Of course, Steven Spielberg is a far superior filmmaker than Mercy director Timur Bekmanbetov. And even though Tom Cruise was on the early downslide of his acting career by the time Minority Report was made, he was still much better than Chris Pratt is here.

This is not to say that Chris Pratt cannot act – check out his old work in Parks and Recreation – but he has spent so much of the past decade or so trying to be a blockbuster action hero that his character acting has little nuance or humanity left in the tank. At this point he has just a couple of dramatic modes – angry-but-heroic and tortured – and while he does those well, it makes for a very flawed hero. How is the audience supposed to show empathy for his apparently unfair circumstances if his character is so hard to warm up to?

And that whole “near future” proviso…. The storyline of Mercy starts a mere three years in the future (2029), making the hard-to-buy-anyway changes in technology, world events and simple procedures of law nearly impossible to believe. I get that AI is making changes in leaps and bounds that are stunning, but there is no way that the world will change so profoundly in a matter of a few years. Just on a basic storytelling front, had they simply changed the narrative to make it take place maybe 20-30 years in the future, it would be much easier to buy into what Mercy is trying to sell.
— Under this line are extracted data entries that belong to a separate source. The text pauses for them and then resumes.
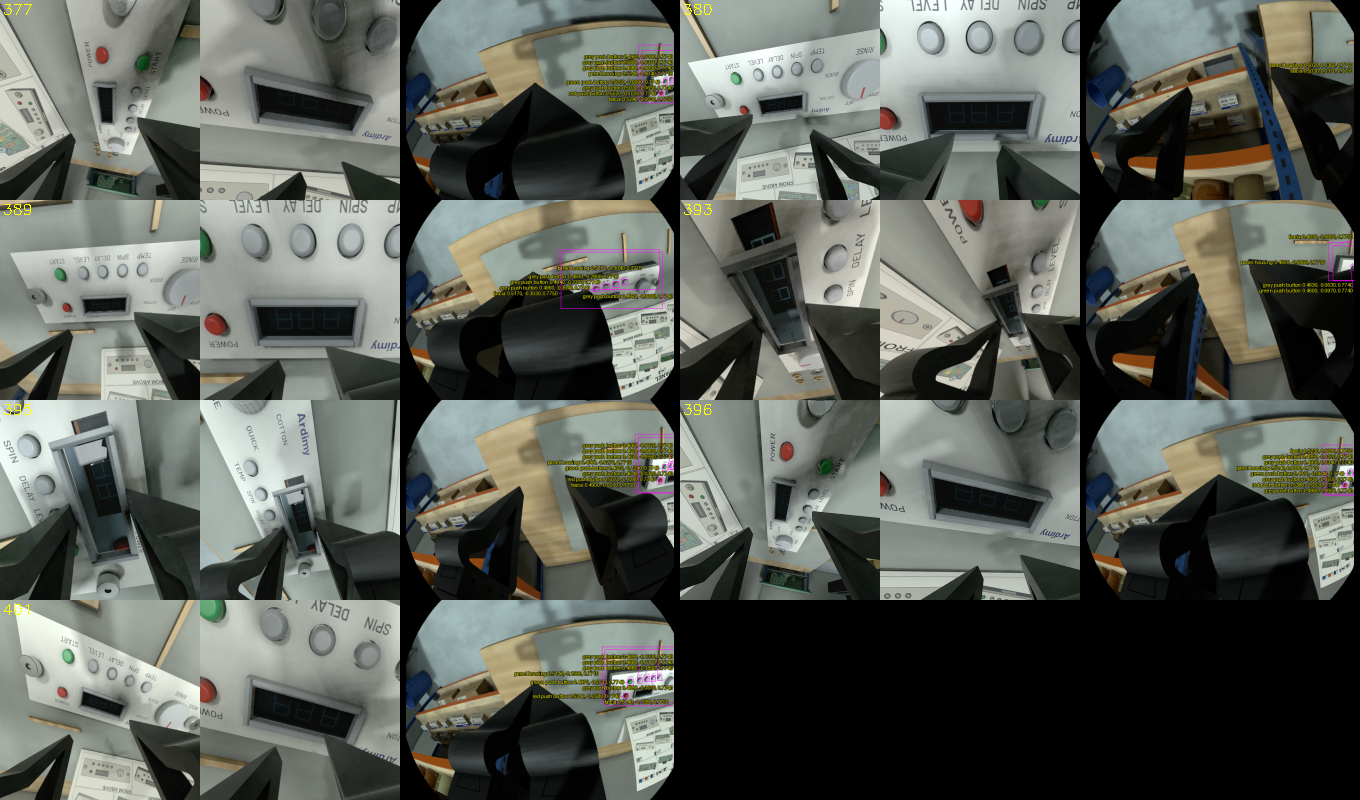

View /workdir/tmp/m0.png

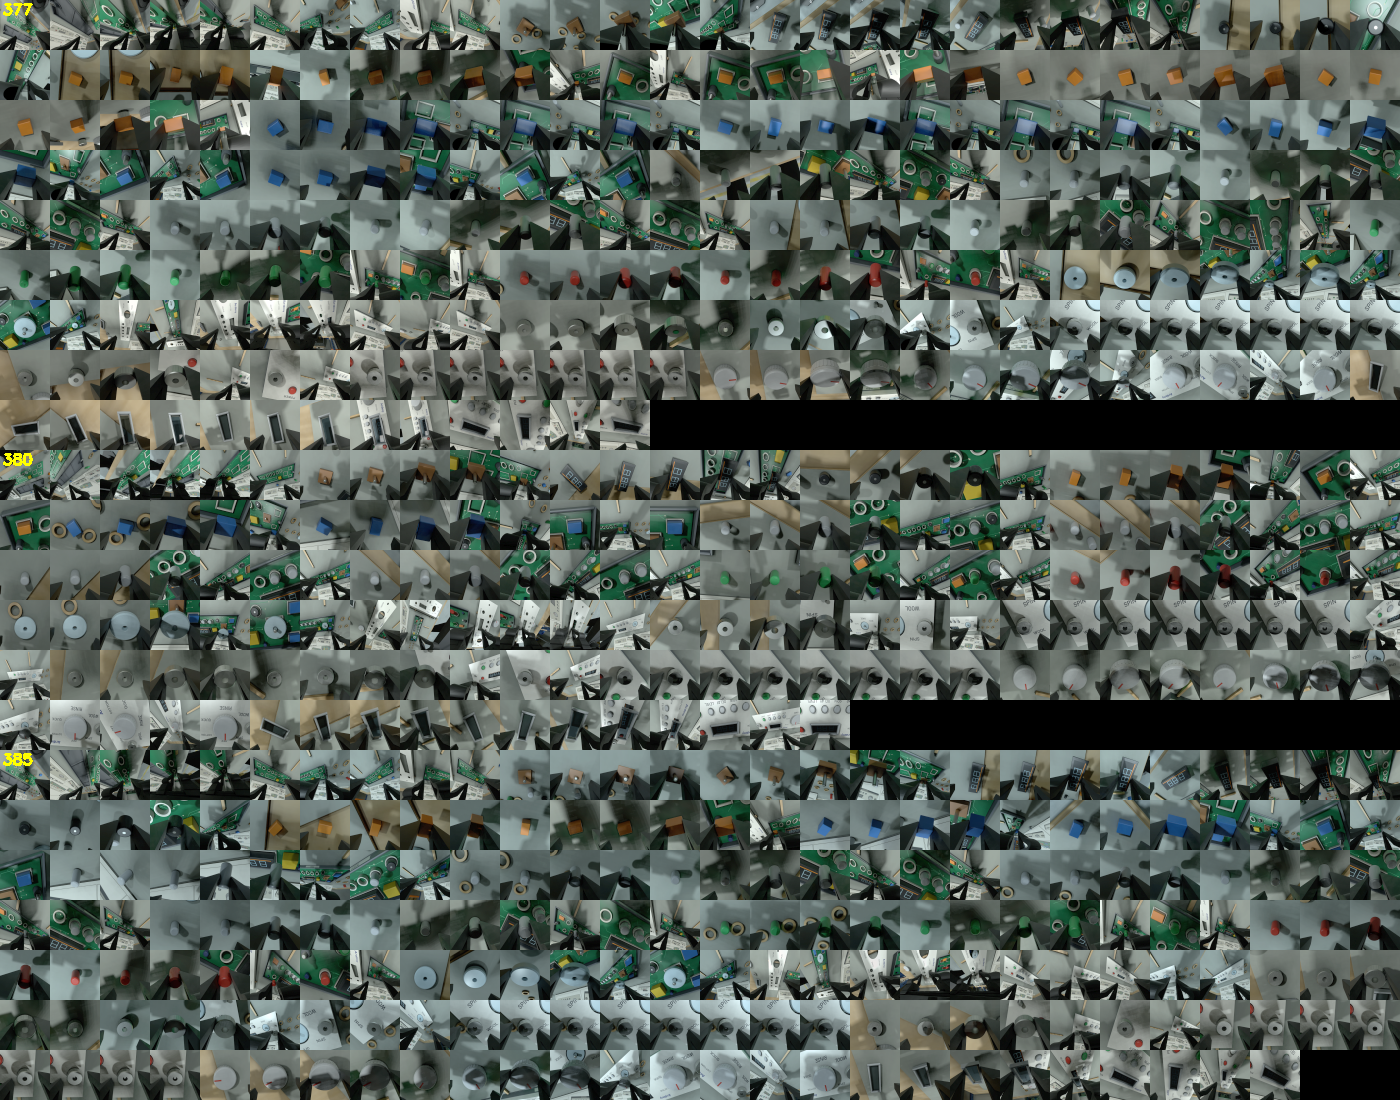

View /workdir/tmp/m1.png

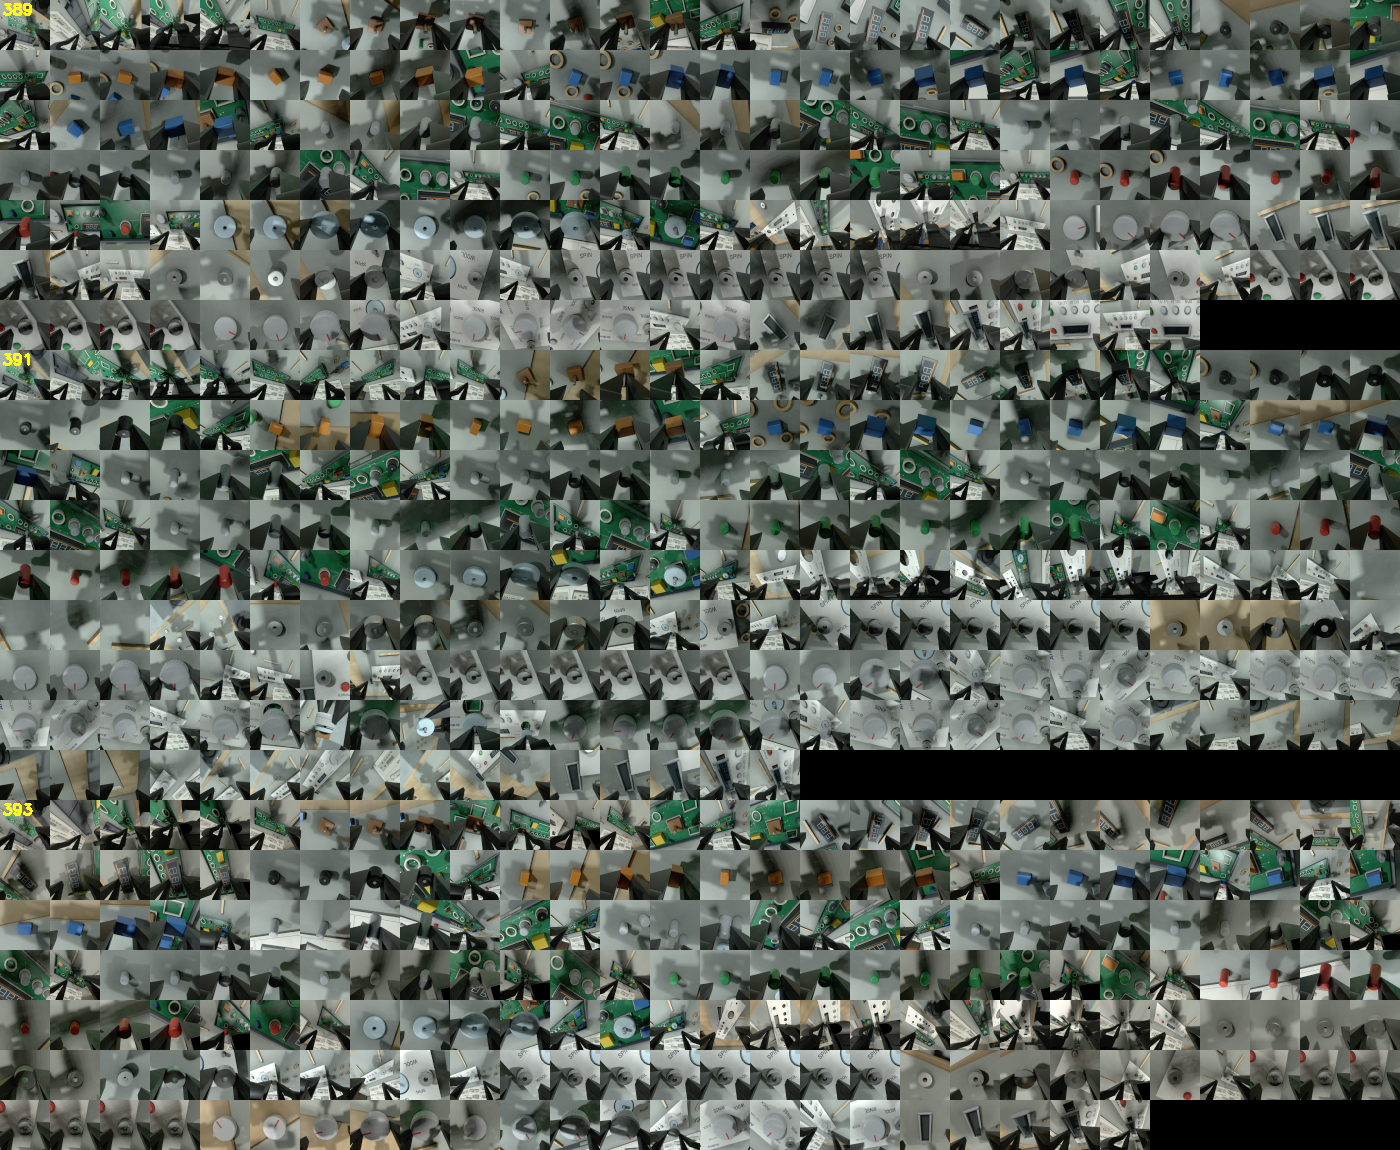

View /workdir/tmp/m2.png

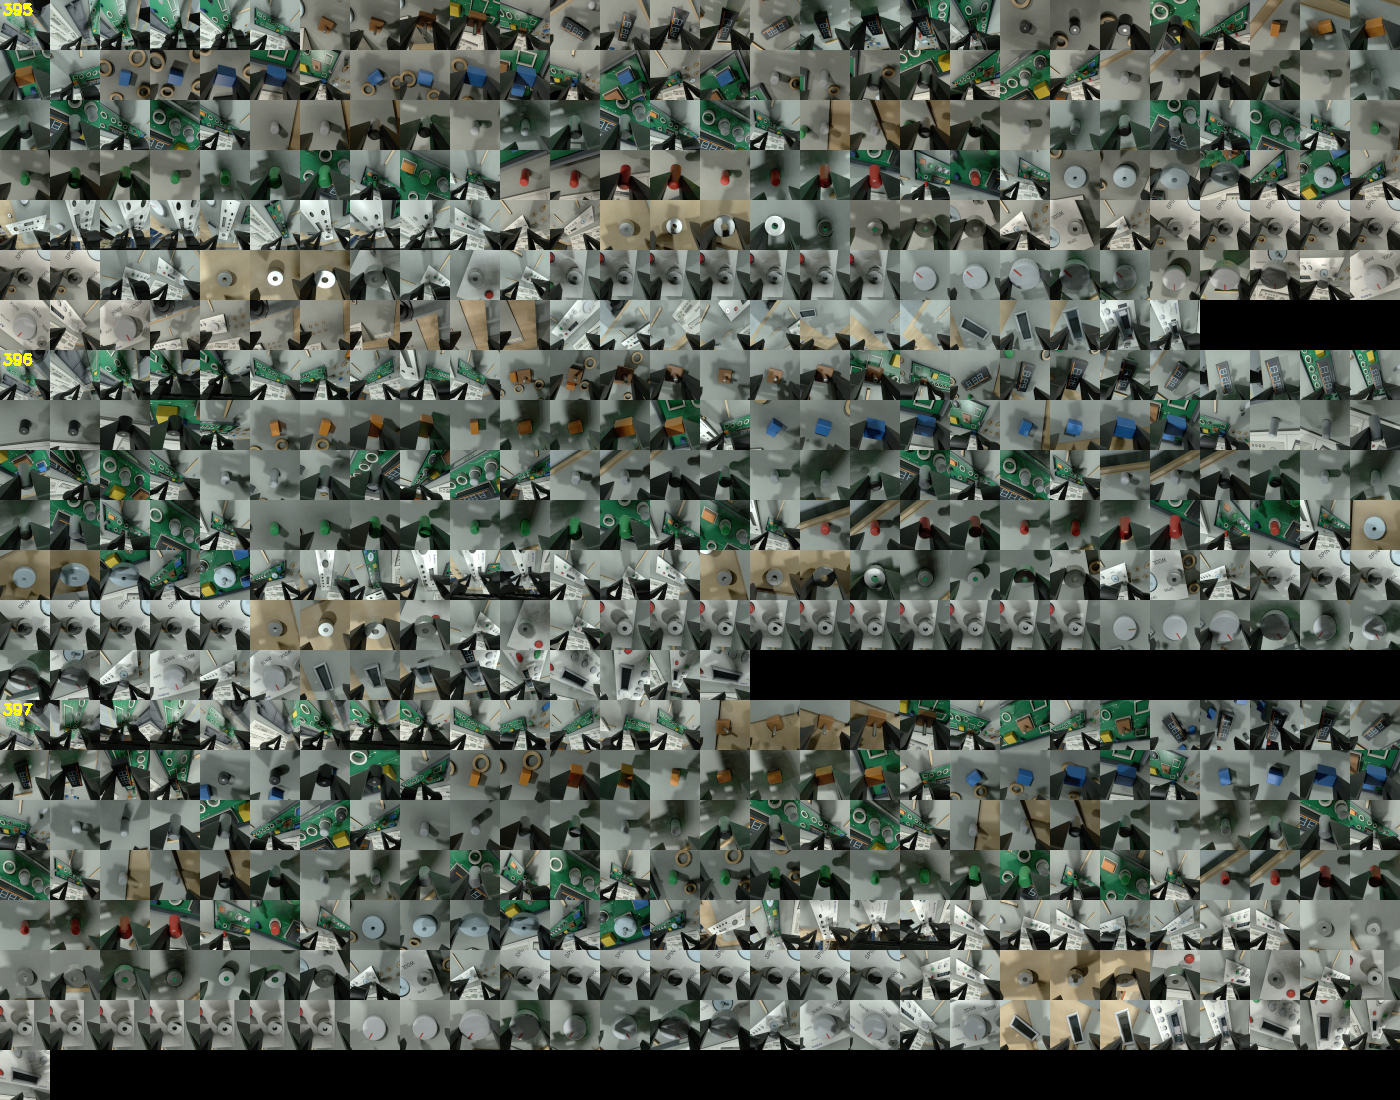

It also doesn’t help that the storyline is so predictable that you fully know who the bad guy (or bad guys) will be halfway into the narrative, even though they are presented as upstanding and supportive friends or colleagues of the accused. Of course, the fact that at least one of them has a motive which is highly coincidental at best, far-fetched at worst, does not help things either.

Most of Mercy is set in one huge room, where the supercop is held on trial for the killing of his wife by an AI judge – played with suitable stiffness by Rebecca Ferguson. The trial is portrayed as a high-tech affair where details of the crime are quickly revealed with free-floating apps, search engines, Facetime calls and apparent full access to every surveillance camera and cell phone in the Los Angeles area.

Honestly, it’s a hyperactive form of filming which is sometimes cool but more often distracting. This annoying factor is particularly noticeable in a scene where an explosion is witnessed on a cell phone feed, and it appears that the whole courtroom is a raging inferno. While that may be somewhat cool visually, it makes no narrative or even technological sense.

Also, the ability to find any piece of evidence on demand at the click of an app makes Mercy feel like a bit of a cheat as a mystery, which despite all the high-tech bells and whistles and hyperactive action sequences, the film is essentially supposed to be. And the rationing out of that evidence – for example a sound not heard on a camera recording the first time we see it, but later heard on that very same recording, or the possible outline of a face in a brief shot of a darkened staircase – just gives the feeling that the evidence is being parceled out selectively for narrative purposes only.

By the time that the plot devolves into a frantic high-speed chase through the streets of LA – watched in an immersive Cinerama shot which places the courtroom right in the middle of the action – Mercy has lost any sense of realism at all. Hell, at one point a police car loses control and drives over an inexplicable ramp on the side of an LA street. That old trick hasn’t been used since the glory days of Hal Needham. I’m shocked that the car didn’t drive through a fruit stand.

You may even buy into it if you shut off your head. There are enough fun action sequences that you may feel rewarded for just surrendering to Mercy. But if you give Mercy even cursory thought, it collapses like a house of cards.